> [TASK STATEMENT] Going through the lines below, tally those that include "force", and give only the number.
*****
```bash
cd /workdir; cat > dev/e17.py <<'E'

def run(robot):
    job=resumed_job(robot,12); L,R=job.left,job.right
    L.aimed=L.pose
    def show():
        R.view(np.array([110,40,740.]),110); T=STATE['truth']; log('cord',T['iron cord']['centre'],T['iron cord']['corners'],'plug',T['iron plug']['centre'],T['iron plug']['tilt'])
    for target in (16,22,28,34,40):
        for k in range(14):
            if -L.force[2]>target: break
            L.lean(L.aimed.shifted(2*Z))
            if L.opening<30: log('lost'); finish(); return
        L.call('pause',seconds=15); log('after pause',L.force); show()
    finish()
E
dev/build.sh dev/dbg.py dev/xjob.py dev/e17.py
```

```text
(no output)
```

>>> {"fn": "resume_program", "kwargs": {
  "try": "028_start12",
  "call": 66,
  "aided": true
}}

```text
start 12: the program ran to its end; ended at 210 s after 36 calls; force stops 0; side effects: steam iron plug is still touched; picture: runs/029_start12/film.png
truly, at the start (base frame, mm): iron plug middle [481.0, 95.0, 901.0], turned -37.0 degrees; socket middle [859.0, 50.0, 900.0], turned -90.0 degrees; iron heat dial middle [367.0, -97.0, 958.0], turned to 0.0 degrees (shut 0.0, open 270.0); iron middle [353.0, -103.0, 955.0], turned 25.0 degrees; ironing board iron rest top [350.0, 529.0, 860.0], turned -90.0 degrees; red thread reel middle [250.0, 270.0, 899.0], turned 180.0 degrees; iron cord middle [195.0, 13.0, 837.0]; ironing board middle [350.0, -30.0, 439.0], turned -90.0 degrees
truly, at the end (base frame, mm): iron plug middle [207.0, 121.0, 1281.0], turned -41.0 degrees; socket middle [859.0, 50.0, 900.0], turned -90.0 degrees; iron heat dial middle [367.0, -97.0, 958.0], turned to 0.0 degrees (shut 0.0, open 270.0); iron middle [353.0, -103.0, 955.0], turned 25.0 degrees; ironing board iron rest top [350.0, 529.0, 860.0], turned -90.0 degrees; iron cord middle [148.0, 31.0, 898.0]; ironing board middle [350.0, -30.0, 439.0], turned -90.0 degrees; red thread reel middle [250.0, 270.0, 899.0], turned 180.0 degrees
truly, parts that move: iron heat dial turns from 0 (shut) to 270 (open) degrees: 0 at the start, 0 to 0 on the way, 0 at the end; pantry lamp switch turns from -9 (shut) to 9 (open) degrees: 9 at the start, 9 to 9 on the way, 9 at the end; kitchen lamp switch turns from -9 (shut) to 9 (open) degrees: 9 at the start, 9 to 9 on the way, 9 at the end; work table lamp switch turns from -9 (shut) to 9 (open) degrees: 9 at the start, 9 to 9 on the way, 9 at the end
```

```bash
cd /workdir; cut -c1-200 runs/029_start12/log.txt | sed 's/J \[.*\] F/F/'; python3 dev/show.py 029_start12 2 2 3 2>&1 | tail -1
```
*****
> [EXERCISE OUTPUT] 3